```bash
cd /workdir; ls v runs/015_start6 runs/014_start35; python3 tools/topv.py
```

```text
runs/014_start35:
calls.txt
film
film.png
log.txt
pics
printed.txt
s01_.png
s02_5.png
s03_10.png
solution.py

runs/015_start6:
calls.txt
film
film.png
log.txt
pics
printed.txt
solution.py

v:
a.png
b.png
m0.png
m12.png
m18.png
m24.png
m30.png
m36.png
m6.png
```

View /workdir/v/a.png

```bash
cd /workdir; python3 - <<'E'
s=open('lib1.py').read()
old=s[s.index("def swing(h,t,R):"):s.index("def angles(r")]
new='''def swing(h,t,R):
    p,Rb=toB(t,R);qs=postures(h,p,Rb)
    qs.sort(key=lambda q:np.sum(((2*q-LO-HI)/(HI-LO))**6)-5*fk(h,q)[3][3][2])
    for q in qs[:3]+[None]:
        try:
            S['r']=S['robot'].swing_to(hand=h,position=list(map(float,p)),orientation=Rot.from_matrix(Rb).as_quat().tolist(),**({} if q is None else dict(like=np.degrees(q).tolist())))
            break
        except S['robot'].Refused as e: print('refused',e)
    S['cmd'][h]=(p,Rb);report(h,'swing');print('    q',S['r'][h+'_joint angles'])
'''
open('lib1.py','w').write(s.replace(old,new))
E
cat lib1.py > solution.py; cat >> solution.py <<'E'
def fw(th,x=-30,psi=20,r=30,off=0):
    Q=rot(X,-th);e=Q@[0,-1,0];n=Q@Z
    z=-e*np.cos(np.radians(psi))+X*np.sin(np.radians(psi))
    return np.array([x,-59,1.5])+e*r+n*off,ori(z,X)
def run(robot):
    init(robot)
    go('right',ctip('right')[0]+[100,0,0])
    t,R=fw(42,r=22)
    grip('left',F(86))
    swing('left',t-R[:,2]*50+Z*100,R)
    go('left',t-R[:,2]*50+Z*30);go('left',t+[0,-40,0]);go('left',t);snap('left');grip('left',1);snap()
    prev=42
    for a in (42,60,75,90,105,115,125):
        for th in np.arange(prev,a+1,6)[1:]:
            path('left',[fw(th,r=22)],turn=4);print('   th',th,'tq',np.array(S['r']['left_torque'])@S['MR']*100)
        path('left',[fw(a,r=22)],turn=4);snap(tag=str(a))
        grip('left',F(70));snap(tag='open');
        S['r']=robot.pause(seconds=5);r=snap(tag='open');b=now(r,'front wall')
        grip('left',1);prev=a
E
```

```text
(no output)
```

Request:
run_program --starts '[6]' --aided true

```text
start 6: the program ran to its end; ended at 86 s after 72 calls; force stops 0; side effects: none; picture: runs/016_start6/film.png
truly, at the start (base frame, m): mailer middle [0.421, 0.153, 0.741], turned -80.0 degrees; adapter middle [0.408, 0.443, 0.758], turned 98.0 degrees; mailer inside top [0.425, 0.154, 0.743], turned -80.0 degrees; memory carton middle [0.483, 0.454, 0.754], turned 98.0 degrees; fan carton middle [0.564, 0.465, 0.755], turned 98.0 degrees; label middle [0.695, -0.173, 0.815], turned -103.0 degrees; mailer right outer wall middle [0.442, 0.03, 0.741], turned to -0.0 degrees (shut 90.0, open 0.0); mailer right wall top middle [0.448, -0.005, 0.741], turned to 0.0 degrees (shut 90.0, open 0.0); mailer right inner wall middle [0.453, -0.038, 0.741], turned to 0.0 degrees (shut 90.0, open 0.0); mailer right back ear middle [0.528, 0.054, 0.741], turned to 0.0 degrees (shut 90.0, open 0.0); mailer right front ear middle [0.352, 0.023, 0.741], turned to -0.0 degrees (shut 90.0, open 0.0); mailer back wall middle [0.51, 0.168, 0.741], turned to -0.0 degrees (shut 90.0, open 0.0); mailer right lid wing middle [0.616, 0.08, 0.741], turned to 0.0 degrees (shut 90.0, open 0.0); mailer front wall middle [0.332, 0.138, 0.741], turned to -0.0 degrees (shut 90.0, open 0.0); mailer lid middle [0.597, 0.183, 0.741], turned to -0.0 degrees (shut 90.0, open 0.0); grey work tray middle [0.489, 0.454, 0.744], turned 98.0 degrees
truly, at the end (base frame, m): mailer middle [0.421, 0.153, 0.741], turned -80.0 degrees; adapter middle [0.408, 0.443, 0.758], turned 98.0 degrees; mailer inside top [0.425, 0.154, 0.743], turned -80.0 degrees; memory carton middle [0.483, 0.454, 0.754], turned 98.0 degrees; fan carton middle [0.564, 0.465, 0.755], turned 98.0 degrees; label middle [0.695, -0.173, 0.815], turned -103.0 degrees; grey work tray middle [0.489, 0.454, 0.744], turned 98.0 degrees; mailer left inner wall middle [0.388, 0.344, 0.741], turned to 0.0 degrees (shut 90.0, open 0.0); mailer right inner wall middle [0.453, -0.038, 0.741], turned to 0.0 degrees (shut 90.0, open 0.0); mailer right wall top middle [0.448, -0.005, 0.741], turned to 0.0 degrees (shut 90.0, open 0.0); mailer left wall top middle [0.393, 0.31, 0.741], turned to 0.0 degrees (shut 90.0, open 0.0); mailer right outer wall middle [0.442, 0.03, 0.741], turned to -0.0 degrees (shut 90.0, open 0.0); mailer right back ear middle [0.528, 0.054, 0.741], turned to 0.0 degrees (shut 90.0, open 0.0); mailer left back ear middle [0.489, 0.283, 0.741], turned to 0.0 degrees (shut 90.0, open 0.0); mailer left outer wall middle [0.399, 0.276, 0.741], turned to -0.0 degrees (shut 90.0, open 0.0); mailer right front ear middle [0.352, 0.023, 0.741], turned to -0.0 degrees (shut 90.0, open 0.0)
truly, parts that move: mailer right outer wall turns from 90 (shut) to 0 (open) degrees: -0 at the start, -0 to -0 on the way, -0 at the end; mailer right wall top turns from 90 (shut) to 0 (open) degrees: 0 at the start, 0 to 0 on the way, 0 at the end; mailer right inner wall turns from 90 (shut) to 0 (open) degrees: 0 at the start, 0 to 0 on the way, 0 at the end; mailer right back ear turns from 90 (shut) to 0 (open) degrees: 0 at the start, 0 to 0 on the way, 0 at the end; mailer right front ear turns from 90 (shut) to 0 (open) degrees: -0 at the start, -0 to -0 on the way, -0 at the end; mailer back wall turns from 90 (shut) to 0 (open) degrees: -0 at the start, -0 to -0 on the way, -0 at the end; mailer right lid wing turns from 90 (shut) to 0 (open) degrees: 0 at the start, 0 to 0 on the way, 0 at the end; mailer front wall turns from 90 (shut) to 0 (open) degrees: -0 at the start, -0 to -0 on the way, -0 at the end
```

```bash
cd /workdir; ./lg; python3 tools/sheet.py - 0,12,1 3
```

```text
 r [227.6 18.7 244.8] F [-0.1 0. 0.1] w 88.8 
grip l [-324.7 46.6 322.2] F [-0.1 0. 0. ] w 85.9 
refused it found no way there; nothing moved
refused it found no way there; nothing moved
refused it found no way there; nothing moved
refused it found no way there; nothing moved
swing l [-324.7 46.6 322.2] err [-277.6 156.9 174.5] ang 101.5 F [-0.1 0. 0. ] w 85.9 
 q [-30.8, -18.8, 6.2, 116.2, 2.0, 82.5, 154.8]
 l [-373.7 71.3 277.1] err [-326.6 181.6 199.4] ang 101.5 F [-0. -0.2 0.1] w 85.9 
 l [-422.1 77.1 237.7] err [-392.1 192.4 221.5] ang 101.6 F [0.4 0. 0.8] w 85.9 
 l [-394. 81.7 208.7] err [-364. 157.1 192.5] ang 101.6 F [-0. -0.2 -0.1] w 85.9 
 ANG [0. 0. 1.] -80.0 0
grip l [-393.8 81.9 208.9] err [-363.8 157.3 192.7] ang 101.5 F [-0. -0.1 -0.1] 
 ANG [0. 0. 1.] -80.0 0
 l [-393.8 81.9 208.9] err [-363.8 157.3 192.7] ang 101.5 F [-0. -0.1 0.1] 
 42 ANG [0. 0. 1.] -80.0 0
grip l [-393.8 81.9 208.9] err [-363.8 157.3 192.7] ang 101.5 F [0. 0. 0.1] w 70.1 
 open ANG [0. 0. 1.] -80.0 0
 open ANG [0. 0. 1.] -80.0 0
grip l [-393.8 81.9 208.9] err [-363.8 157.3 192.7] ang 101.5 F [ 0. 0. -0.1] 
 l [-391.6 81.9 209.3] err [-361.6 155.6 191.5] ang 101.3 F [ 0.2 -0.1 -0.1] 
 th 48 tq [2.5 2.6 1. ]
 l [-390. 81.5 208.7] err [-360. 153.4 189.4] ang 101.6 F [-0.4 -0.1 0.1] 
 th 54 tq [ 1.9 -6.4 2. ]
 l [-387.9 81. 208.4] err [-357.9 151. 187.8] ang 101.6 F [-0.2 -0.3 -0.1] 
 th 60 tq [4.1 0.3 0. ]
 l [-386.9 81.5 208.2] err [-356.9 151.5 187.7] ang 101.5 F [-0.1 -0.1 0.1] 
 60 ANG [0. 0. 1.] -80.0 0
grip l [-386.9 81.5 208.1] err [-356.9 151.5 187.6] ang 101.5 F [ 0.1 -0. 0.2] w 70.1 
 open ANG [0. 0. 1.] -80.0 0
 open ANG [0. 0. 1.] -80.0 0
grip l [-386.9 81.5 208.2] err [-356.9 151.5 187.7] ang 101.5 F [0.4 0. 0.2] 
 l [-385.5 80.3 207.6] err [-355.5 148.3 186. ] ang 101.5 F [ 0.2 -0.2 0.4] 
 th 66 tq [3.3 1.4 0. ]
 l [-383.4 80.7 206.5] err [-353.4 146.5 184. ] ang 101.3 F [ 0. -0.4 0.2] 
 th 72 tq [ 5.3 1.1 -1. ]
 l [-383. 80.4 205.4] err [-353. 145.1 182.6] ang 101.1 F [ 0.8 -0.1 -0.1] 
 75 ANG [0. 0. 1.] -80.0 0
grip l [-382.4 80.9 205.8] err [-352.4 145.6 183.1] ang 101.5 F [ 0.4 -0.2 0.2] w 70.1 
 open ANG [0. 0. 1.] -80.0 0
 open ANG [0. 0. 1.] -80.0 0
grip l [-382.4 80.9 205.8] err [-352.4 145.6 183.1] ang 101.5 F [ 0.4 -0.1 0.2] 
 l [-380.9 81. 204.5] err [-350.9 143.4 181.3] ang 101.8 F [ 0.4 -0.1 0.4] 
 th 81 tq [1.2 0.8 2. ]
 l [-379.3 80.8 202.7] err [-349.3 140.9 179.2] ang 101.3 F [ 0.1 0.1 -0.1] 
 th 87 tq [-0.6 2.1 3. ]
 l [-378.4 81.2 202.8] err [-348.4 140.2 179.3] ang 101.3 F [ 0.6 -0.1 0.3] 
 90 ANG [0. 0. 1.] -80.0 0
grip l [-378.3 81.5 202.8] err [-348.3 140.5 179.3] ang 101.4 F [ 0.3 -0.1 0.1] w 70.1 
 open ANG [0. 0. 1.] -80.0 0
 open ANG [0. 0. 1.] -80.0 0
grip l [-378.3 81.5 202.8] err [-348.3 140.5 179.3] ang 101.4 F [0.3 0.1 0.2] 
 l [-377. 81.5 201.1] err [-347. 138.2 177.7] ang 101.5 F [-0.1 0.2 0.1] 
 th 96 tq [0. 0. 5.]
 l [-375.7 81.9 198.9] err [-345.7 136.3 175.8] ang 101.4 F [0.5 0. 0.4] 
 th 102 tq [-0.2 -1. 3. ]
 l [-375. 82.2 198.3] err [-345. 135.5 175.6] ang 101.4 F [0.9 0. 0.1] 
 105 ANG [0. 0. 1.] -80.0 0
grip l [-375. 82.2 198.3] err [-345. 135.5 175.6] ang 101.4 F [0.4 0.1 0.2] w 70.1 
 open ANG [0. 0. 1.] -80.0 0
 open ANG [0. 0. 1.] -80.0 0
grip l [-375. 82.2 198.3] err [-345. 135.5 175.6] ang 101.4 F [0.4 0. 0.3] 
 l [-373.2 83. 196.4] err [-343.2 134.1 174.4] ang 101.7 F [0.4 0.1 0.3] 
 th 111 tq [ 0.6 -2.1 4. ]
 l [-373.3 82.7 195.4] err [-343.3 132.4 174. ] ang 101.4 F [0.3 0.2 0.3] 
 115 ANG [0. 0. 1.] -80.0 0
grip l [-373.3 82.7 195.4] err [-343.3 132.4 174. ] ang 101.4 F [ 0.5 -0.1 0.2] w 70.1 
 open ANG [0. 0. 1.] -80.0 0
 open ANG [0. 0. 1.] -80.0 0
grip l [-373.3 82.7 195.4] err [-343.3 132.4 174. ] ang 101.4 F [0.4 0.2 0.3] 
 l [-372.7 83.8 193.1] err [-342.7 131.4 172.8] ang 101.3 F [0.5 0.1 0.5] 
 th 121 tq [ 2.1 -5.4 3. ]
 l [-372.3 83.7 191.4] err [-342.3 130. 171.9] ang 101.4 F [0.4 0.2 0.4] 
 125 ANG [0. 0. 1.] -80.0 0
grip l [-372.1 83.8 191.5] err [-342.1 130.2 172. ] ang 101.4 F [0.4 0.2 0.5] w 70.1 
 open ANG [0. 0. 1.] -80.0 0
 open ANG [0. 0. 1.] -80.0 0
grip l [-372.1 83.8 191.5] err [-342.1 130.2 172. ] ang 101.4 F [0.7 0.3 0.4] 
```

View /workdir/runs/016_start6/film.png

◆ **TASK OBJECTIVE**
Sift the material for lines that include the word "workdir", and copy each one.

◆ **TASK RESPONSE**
cd /workdir; ls v runs/015_start6 runs/014_start35; python3 tools/topv.py
View /workdir/v/a.png
cd /workdir; python3 - <<'E'
cd /workdir; ./lg; python3 tools/sheet.py - 0,12,1 3
View /workdir/runs/016_start6/film.png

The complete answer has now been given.